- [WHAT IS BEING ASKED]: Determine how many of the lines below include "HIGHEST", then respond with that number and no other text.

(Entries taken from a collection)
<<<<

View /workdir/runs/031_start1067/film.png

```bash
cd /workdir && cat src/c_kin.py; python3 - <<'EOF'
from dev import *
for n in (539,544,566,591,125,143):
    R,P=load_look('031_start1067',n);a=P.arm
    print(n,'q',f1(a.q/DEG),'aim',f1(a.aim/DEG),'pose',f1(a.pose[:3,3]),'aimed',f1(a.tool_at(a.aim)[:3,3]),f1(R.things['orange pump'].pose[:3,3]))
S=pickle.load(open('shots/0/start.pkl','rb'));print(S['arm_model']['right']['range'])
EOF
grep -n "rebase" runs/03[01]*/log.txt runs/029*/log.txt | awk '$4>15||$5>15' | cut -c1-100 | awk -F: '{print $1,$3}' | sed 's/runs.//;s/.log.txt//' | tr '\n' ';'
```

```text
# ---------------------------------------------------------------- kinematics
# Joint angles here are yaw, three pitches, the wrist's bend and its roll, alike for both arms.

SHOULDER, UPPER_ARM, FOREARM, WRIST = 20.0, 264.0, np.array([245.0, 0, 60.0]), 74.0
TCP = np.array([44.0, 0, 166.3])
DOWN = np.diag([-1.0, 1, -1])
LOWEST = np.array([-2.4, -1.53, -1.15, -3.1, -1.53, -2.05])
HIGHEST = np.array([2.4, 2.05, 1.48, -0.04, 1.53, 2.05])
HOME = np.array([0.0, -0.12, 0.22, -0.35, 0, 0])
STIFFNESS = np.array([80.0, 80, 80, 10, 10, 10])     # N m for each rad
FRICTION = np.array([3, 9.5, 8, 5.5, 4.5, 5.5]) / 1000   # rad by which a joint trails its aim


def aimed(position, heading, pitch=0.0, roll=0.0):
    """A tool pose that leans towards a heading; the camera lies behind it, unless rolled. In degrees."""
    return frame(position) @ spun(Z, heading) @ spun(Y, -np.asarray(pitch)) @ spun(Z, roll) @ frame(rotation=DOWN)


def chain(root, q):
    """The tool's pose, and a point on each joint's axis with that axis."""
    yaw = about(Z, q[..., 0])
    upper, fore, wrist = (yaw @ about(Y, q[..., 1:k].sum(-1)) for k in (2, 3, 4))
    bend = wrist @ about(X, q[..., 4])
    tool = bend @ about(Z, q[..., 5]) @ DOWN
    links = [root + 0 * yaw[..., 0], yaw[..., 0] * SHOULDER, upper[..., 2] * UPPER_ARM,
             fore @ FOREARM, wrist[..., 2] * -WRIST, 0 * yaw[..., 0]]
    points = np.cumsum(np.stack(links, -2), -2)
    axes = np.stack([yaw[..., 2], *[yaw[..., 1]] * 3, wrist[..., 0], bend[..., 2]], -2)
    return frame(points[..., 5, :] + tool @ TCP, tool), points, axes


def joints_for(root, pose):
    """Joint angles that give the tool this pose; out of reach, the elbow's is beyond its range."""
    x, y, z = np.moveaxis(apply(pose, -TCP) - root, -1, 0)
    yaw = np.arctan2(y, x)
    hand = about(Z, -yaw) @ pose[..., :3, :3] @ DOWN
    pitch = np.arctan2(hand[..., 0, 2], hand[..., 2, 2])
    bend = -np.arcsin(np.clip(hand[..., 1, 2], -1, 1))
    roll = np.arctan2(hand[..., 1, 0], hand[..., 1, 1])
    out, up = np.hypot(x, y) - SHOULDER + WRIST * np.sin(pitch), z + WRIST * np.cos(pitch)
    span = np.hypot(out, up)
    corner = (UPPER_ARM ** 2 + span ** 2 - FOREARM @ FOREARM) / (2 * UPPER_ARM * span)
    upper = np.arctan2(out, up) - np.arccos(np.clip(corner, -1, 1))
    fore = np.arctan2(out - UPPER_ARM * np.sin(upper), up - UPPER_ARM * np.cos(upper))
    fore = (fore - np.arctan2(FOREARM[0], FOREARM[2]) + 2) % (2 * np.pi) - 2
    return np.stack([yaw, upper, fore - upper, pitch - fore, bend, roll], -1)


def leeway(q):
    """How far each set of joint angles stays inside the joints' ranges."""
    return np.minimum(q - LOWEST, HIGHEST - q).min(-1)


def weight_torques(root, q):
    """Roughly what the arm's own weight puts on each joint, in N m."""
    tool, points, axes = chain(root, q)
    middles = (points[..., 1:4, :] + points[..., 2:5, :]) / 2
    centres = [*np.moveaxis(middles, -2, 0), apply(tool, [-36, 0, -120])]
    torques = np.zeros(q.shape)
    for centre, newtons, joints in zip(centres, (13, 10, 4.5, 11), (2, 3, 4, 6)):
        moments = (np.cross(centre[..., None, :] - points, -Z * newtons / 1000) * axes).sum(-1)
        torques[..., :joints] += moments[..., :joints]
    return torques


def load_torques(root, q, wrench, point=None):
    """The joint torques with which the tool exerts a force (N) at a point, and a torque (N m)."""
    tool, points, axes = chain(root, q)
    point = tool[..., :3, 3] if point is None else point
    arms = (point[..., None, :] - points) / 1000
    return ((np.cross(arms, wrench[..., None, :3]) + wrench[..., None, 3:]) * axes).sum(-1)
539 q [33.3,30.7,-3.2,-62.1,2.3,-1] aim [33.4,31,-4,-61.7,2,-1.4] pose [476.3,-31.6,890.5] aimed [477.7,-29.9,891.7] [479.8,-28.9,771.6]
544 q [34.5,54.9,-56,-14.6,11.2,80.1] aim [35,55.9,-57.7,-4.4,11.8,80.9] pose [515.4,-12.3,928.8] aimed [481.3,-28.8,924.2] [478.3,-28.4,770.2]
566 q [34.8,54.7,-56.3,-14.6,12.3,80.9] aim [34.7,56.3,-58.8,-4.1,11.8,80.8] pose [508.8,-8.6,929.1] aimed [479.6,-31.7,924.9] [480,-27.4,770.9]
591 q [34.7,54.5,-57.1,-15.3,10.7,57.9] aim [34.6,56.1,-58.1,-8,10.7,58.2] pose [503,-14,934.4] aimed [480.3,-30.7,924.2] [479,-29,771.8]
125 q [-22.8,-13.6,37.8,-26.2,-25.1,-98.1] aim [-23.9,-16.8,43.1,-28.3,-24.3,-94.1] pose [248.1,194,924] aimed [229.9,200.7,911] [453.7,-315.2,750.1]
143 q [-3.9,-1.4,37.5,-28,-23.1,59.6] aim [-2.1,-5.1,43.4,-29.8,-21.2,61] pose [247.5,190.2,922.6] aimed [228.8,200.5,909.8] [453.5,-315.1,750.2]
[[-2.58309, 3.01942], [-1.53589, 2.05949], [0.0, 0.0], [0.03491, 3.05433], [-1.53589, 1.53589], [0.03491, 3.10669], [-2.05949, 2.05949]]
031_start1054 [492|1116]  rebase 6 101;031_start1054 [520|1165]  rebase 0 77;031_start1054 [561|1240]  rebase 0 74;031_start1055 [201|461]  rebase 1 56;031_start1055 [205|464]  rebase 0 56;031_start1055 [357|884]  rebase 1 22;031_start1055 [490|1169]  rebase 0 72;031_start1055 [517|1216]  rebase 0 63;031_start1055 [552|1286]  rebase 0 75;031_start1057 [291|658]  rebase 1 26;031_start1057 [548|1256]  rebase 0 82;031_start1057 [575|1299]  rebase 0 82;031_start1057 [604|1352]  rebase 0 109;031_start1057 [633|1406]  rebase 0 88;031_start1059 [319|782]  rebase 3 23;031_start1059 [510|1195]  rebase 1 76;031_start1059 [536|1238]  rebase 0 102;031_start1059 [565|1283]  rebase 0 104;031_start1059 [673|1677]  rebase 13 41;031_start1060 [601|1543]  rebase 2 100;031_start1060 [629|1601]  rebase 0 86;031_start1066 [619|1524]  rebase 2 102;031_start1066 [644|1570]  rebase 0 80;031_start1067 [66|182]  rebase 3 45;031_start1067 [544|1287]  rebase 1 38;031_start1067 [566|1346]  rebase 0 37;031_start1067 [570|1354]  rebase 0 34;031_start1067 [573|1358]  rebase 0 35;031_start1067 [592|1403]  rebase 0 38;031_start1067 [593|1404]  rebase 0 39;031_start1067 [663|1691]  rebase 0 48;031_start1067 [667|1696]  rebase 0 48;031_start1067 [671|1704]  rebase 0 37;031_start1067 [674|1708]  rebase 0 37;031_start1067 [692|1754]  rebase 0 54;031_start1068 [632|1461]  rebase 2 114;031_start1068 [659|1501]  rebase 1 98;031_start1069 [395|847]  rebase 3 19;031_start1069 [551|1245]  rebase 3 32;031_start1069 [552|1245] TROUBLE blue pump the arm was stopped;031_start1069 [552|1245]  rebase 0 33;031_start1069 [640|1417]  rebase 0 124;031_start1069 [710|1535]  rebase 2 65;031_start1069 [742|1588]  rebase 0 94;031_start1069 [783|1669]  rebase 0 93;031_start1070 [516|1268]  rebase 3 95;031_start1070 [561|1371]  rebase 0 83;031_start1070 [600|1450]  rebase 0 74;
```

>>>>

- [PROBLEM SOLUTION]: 2